二人は、完全に上下関係のようなものが出来ているようだった。それでも、仲が良くも見える、不思議な間柄だ。
「してないでしょ」
部では、春までは腹筋や坂道ダッシュなどが休日練習に取り入れられていた。
今は、体幹トレーニングという体内の筋肉を鍛える練習が採用されている。
楽器は腹筋だけで吹くのではないという考えから取り入れられているが、これが意外と出来ない女子が多い。咲もその一人だ。
「まあまあ美喜ちゃん。責めない責めない」
「……はい」
「よし、もっかいリップスラーやるよ。手を抜いて吹いても意味がないから、しっかり集中してね」
理絵の合図で、もう一度合わせた。
咲はお世辞にも上手いとは言い難いが、下手でもない。他の四人は、上手い方だ。久也も、自分ではそれなりだと思っている。
合奏でも他と比べて、トロンボーンとユーフォニアムはあまりつかまらない。基礎練や曲のさらいに力を入れているからだろう。
どちらかというと基礎力よりも、表現力のほうに課題がある気がする。久也自身もそうだ。
パート練習ではそちらを練習したほうが良いのではないか。そう思ってはいるが、わざわざ言ったりはしない。
上級生に意見をするつもりは久也にはなかった。それをして険悪な雰囲気になるほうが、よほど面倒くさい。
基礎練の後は、デイホームでのコンサートで吹く『アルセナール』という曲に取り掛かった。

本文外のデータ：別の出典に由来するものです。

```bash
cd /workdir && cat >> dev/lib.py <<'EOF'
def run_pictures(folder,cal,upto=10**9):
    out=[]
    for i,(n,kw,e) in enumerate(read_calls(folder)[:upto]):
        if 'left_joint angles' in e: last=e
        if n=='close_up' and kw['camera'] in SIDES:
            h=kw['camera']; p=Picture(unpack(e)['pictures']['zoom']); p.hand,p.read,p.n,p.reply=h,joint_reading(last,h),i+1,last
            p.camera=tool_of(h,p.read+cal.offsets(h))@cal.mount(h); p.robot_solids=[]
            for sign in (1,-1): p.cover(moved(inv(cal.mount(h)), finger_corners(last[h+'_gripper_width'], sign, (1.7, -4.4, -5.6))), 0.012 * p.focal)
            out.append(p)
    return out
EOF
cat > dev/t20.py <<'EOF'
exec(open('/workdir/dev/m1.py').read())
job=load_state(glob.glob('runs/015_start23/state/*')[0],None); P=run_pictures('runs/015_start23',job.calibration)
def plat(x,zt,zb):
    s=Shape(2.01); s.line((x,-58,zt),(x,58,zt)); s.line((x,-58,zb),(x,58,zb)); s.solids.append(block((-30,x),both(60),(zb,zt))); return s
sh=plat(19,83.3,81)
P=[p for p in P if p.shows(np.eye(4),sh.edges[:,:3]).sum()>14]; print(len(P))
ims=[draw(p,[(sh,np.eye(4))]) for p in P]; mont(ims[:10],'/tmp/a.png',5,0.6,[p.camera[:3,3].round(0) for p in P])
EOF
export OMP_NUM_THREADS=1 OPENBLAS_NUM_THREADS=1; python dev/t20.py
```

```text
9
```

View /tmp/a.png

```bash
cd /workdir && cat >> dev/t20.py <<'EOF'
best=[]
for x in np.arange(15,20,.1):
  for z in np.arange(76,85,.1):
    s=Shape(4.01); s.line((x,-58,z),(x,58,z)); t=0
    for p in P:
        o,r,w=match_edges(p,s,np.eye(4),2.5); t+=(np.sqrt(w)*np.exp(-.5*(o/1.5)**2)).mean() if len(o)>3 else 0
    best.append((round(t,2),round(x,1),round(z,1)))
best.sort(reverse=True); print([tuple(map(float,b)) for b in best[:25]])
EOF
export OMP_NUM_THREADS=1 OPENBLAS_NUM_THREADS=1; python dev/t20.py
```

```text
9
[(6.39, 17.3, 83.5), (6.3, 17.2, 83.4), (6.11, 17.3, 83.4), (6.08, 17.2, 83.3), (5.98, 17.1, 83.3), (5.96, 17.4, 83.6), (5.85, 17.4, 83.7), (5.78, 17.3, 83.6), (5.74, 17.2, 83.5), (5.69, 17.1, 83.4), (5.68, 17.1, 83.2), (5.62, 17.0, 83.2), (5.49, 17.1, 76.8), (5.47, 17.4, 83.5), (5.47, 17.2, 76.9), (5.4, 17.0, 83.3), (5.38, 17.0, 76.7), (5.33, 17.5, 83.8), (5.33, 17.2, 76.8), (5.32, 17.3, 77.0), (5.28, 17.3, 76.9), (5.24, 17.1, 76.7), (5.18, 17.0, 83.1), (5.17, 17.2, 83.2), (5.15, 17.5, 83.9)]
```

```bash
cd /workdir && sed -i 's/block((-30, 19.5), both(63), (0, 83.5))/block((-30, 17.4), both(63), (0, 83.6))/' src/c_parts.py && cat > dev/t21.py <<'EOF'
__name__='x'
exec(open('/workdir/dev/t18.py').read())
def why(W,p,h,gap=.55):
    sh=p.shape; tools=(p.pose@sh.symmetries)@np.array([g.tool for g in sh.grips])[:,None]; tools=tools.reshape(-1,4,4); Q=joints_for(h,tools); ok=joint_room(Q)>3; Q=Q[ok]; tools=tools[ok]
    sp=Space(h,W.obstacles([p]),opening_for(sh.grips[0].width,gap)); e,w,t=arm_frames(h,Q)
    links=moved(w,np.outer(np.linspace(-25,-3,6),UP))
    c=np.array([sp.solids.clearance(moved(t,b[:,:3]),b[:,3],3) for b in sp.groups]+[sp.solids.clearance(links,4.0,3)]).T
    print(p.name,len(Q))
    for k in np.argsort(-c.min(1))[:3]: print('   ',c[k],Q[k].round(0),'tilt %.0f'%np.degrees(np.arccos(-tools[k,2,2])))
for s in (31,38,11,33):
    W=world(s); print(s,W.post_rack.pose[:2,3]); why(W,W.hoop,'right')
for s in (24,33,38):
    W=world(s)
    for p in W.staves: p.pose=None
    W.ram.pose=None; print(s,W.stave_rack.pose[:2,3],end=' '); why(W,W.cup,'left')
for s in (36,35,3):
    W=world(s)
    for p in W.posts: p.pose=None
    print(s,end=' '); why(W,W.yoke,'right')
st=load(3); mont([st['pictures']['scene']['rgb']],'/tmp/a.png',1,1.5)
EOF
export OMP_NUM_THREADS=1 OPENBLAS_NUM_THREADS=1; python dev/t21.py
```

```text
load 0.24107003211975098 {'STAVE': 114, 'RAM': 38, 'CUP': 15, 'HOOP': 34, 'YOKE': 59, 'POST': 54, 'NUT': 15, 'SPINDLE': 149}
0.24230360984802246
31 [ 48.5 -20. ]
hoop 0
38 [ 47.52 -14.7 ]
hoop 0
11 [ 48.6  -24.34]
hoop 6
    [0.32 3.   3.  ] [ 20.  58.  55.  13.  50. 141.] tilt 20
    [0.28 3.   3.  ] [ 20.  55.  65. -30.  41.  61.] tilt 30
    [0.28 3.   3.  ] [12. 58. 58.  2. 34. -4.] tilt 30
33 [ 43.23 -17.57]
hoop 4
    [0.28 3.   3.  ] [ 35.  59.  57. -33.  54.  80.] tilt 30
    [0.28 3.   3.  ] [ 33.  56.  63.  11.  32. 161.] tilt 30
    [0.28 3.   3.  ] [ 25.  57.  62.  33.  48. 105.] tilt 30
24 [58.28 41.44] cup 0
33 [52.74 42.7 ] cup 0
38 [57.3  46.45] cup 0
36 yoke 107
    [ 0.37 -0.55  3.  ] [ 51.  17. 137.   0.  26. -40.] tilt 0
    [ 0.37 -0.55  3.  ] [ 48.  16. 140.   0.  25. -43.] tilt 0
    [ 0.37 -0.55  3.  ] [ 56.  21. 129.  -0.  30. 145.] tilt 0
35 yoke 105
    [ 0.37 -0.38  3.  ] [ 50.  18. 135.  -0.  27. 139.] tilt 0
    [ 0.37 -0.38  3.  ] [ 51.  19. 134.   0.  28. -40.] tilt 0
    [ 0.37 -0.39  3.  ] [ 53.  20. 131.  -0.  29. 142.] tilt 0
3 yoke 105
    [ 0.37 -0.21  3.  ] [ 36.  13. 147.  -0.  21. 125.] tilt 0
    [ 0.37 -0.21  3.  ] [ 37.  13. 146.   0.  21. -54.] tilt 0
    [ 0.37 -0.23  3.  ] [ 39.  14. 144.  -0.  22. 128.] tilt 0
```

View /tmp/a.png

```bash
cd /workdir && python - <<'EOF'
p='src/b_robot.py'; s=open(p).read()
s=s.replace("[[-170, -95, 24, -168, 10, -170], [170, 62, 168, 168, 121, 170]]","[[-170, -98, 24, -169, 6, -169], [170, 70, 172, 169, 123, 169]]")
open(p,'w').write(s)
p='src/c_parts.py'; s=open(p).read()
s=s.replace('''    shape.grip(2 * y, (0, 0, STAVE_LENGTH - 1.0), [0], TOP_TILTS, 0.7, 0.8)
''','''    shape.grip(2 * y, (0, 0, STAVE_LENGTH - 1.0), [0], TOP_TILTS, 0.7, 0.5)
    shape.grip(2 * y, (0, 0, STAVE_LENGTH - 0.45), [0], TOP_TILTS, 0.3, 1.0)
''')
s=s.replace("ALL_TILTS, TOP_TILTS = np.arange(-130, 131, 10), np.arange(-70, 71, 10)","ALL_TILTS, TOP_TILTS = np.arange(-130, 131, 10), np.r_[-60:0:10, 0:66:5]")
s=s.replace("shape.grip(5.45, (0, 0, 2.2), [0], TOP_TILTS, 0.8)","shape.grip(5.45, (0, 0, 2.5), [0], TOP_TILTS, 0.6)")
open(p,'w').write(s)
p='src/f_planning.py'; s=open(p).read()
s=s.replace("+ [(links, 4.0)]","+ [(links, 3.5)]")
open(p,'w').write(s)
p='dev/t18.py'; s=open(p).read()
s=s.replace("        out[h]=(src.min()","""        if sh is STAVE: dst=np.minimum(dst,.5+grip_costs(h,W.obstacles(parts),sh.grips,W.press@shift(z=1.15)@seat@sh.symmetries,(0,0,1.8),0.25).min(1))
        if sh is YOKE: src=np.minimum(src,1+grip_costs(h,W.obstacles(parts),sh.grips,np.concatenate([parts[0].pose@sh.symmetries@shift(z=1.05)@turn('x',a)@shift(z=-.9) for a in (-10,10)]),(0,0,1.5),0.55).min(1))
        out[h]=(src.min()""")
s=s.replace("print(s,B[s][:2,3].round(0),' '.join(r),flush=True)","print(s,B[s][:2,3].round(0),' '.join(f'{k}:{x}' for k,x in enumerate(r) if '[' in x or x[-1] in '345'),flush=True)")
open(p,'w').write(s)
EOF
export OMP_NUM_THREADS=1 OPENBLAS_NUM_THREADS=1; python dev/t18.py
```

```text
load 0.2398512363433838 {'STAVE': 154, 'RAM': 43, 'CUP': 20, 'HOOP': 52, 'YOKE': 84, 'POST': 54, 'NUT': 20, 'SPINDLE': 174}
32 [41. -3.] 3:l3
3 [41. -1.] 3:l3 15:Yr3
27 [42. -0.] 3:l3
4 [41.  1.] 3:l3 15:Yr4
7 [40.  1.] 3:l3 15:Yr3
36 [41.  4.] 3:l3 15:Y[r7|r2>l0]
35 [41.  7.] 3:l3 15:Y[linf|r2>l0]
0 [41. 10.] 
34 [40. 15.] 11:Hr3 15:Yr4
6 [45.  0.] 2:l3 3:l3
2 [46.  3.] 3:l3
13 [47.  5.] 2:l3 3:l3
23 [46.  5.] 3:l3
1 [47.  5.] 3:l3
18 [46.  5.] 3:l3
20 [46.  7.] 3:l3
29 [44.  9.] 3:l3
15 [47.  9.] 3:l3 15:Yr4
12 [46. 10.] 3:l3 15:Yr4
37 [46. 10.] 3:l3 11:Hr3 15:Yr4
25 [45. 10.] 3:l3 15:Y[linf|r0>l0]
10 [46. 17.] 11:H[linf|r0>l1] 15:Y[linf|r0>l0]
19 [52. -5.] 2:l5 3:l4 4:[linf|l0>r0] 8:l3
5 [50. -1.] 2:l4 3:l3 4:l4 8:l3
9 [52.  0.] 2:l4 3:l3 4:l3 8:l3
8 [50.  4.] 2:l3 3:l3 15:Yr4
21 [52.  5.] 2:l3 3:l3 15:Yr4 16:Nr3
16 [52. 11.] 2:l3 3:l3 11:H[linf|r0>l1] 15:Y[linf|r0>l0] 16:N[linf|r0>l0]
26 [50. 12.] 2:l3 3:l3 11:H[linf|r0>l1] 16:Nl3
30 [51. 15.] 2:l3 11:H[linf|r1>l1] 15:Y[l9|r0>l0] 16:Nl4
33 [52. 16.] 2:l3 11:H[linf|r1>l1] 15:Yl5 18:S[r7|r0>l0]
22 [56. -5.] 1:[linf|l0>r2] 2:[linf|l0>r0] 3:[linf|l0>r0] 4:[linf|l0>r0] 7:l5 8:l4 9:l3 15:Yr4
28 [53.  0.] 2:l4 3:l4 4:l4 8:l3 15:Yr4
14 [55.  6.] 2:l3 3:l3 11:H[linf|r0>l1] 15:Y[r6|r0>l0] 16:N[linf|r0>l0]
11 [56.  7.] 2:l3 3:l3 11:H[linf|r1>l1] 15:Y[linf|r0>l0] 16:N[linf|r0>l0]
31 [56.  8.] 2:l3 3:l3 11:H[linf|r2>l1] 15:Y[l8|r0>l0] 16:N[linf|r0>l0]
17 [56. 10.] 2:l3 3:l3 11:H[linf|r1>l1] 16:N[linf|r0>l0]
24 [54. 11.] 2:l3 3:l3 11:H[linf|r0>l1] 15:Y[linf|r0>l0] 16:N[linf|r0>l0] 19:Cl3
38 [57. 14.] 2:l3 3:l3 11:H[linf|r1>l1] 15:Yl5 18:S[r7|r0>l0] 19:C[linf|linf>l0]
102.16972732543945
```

吹奏楽のコンサート用に書かれた行進曲だ。華やかな曲調で人気が高い。
花田高校吹奏楽部の定番曲として使っていくらしい。
久也もこの曲は好きだった。
行進曲なので全体的に金管が目立つし、中間には木管がメロディをしっとりと歌い上げるトリオがある。
ユーフォニアムにも見せ場があるため、一度は吹いてみたいと思っていた。
「楽譜の音量記号に気を付けてね。コンサートホールで演奏するんじゃないからね。小さなデイホームで演奏するんだから、普段のつもりで吹いてたら、お客さんにうるさがられるよ」
何度も言われたことだった。
音量は、吹く場所によって気を付けないと、全体とのバランスや聴こえ方などがおかしくなって、聴く人の耳に不快になる。
楽譜に音を強めるフォルテの指示があったとしても、ただ鳴らせば良いわけではない。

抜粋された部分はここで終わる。